Beta can be a confusing concept. It’s important to understand it has two components: the stock’s volatility (how much its returns vary) and how closely it is correlated with the market as a whole. That means it’s entirely possible for a low-beta company to be highly volatile—as long as its wild price swings are uncorrelated with the market, the stock could still have low beta.

ZLB Top 10 Holdings

Fairfax Financial 5.0%
Metro 4.5%
Bell Aliant 4.0%
Shoppers Drug Mart 3.9%
Weston (George) Ltd. 3.6%
Saputo 3.4%
Emera 3.4%
Loblaw Companies 3.1%
Inter Pipeline Fund 3.1%
BCE 3.0%

One of the attractive features of ZLB is its diversification across sectors—its holdings are considerably more balanced than the broad Canadian market. As such, it would make a reasonable core Canadian equity holding.

ZLB Sector Breakdown

Consumer staples 21.8%
Financials 18.0%
Energy 12.8%
Utilities 12.1%
Telecom services 11.6%
Consumer discretionary 11.0%
Information technology 4.8%
Health care 4.7%
Materials 1.8%
Industrials 1.5%

PowerShares looks at standard deviation

The PowerShares S&P/TSX Composite Low Volatility Index (TLV) uses a different strategy. Remember we said beta measures both volatility and correlation with the overall market? Well, TLV ignores that second factor and looks only at standard deviation, or the degree to which a stock’s daily price movements vary around its average. This means the fund may include companies that are highly correlated with the market (that is, stocks with relatively high beta).

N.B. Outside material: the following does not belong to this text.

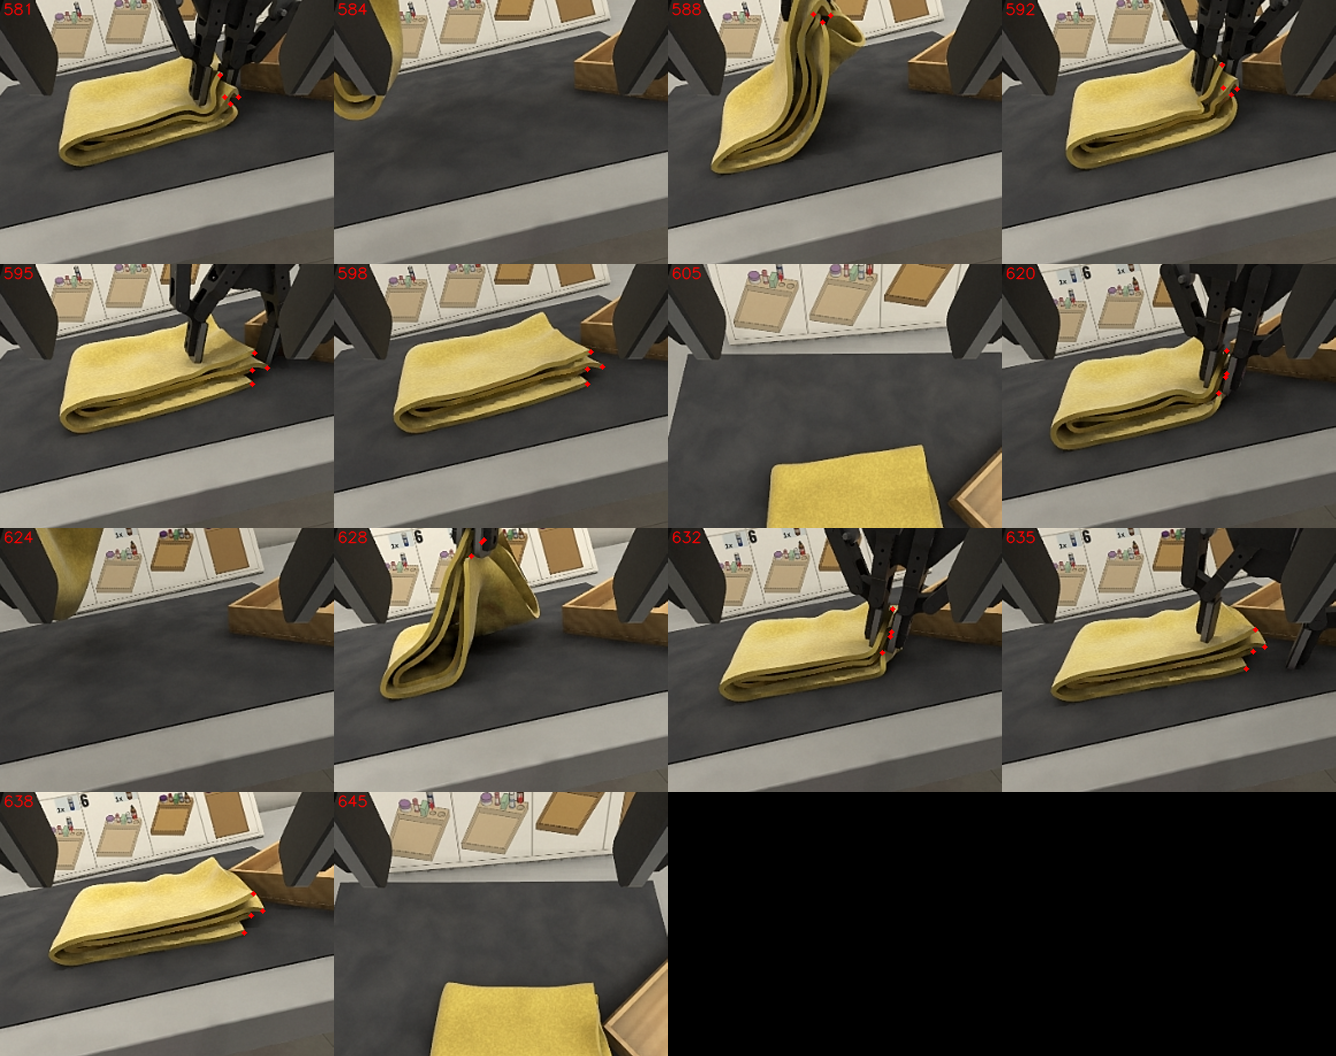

The ETF’s index includes the 50 stocks in the S&P/TSX Composite Index whose price movements had the lowest standard deviation over the past 252 trading days, or 12 calendar months. Again, the companies are weighted according to their volatility, not market cap: the most stable get the largest share of the index. It’s rebalanced every quarter.

TLV Top 10 Holdings

Bell Aliant 2.8%
BCE 2.6%
Telus 2.4%
RioCan REIT 2.4%
Primaris Retail REIT 2.3%
First Capital Realty 2.3%
Dundee REIT 2.2%
Fortis 2.2%
CIBC 2.2%
National Bank of Canada 2.2%

It turns out 23 of the 50 companies in TLV are also in BMO’s low-volatility fund, but the sector breakdowns of the two ETFs are very different. TLV’s holdings are dominated by real estate companies (which are classified as financials): I counted 15 of them, which is one more than you’ll find in the iShares ETF devoted to REITs. There’s no sector cap in the S&P index, and the results are pretty dramatic.

TLV Sector Breakdown

Financials 52.9%
Telecom services 11.5%
Consumer staples 11.3%
Utilities 11.2%
Energy 5.9%
Consumer discretionary 5.4%
Industrials 1.9%

If you were planning to use a low-vol ETF for your core Canadian equity holding and you also have an allocation to REITs, using TLV will result in huge overlap. As always, you need to consider how any ETF in your portfolio complements the others.